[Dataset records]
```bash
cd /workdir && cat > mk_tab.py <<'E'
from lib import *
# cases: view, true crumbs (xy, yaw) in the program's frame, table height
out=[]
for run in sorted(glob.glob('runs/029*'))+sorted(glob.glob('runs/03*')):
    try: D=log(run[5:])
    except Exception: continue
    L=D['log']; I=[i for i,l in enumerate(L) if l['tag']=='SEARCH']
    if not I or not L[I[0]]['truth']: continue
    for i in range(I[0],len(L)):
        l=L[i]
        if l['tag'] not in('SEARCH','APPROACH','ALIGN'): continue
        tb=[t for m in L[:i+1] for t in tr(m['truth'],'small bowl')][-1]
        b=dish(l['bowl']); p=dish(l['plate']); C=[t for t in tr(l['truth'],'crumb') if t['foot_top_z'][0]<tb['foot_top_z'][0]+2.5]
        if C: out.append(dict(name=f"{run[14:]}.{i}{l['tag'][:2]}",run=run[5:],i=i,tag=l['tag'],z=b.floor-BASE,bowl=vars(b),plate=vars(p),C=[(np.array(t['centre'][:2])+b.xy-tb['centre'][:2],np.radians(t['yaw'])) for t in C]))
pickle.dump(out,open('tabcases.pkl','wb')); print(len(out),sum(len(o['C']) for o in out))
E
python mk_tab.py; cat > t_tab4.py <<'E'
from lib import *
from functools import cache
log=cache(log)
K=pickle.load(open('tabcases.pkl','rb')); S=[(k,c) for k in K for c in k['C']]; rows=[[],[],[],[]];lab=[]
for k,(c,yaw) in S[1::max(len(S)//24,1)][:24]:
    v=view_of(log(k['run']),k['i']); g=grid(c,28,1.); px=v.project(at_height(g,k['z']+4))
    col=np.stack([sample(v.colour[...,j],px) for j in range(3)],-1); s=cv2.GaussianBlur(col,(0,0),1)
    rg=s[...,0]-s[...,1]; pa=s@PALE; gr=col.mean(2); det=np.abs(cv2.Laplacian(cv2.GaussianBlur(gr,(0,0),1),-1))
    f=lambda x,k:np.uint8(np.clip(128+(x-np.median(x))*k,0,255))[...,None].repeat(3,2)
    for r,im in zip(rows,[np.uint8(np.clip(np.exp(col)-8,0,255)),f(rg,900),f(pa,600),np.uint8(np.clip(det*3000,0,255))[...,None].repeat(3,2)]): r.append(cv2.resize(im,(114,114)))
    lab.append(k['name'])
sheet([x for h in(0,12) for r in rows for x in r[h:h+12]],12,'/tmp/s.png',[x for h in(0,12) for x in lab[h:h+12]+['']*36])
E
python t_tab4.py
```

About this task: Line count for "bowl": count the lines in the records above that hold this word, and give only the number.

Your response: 3